Citation158 P.3d 96,138 Wn. App. 596
PartiesSTATE of Washington, Respondent, v. Nathan W. HERMANN, Appellant.
CourtWashington Court of Appeals

HOUGHTON, C.J.

¶ 1 Nathan Hermann appeals his convictions of first degree theft and trafficking in stolen property, arguing that insufficient evidence supported the verdict, his counsel provided ineffective assistance, and the trial court commented on the evidence when it instructed the jury. He also argues that the trial court violated Blakely v. Washington, 542 U.S. 296, 124 S.Ct. 2531, 159 L.Ed.2d 403 (2004), when it added one point to his offender score without a jury finding that he was on community placement at the time of the crimes. We agree that instructing the jury that evidence of retail price paid could be sufficient evidence of value constituted a prejudicial comment on the evidence. We affirm the trafficking in stolen property conviction and the trial court's offender score calculation. We reverse the first degree theft conviction and remand for further proceedings.

FACTS

¶ 2 Joann Hermann, the defendant's adoptive mother, owned a large jewelry collection. She kept a box containing 12 rings on the dresser behind the VCR in her bedroom. Joann1 also stored two other rings in the dresser drawer.

¶ 3 In January 2005, Hermann helped Joann replace her VCR with a new one that she had received for Christmas. To do so they removed all the drawers from the dresser.
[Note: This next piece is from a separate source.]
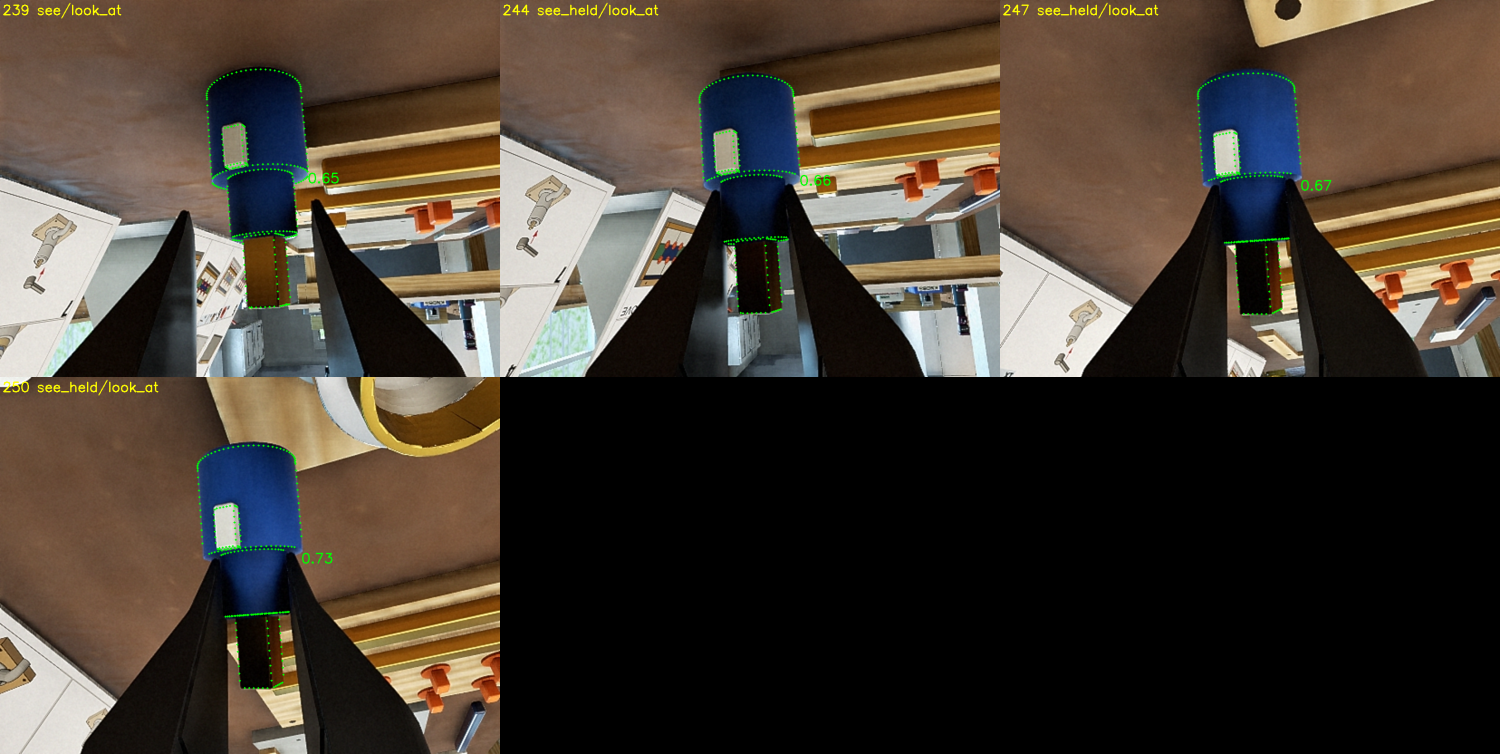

¶ 4 Around the end of the month, Joann discovered that the box of rings was missing. She searched the house and all the cupboards. When she could not find the rings, she asked Hermann and his girl friend, Kristie Southerland, whether they had seen the jewelry box. They denied seeing it.

¶ 5 Around this time, Hermann lived with Southerland. After the conversation with Joann, Southerland discovered in Hermann's possessions several pawn slips for rings. Southerland gave the pawn slips to Joann.

¶ 6 Joann reported the theft to the police. When he learned this, Hermann asked her if she would drop the charges if he got the rings back. He also asked her if she had found one of the rings that she kept in the drawer. Joann was not aware that ring was missing, but when she checked the drawer it was gone. Hermann went into the bathroom and came out with the missing jewelry box. He told Joann he was just borrowing the rings and admitted he had pawned them on two occasions.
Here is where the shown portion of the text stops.